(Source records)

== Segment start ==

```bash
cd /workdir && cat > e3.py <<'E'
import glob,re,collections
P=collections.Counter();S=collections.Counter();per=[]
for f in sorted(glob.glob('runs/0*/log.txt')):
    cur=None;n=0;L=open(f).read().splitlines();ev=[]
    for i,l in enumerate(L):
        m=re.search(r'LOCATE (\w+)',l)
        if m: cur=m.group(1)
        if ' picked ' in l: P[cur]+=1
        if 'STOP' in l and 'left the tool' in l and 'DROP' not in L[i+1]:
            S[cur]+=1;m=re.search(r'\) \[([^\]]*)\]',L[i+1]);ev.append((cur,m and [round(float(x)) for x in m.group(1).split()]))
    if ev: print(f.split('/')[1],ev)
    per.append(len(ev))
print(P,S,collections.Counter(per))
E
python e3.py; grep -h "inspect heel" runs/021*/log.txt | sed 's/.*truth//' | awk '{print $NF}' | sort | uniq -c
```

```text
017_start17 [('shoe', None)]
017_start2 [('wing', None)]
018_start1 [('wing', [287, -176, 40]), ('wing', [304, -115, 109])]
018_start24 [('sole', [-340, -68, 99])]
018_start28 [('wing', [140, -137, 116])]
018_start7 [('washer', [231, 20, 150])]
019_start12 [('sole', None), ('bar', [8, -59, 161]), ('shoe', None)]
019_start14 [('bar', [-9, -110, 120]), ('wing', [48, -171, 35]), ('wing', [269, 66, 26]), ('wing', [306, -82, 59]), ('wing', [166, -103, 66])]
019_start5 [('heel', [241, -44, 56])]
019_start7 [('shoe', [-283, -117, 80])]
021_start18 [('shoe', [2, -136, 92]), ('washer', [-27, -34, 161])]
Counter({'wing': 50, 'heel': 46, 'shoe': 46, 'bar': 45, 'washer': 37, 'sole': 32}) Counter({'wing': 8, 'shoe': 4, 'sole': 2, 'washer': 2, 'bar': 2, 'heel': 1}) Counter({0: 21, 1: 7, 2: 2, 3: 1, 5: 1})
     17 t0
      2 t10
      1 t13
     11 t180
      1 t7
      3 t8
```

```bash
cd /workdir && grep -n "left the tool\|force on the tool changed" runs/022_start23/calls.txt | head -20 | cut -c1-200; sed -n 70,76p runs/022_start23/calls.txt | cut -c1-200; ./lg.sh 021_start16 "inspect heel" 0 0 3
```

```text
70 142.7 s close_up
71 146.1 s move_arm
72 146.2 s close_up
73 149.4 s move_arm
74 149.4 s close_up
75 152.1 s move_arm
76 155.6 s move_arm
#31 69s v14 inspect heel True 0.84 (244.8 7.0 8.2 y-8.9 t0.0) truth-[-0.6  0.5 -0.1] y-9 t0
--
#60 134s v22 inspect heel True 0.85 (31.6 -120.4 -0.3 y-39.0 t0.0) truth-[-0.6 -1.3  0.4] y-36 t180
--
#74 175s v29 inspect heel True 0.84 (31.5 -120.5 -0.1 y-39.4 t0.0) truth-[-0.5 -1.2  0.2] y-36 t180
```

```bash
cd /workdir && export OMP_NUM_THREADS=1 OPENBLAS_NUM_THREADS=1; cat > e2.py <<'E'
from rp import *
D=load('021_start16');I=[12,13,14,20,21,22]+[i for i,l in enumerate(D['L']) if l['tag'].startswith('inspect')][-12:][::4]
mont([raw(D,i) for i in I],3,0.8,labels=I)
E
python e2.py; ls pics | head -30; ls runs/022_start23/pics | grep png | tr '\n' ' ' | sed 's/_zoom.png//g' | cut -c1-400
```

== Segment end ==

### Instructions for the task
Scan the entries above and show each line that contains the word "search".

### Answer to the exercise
        m=re.search(r'LOCATE (\w+)',l)
            S[cur]+=1;m=re.search(r'\) \[([^\]]*)\]',L[i+1]);ev.append((cur,m and [round(float(x)) for x in m.group(1).split()]))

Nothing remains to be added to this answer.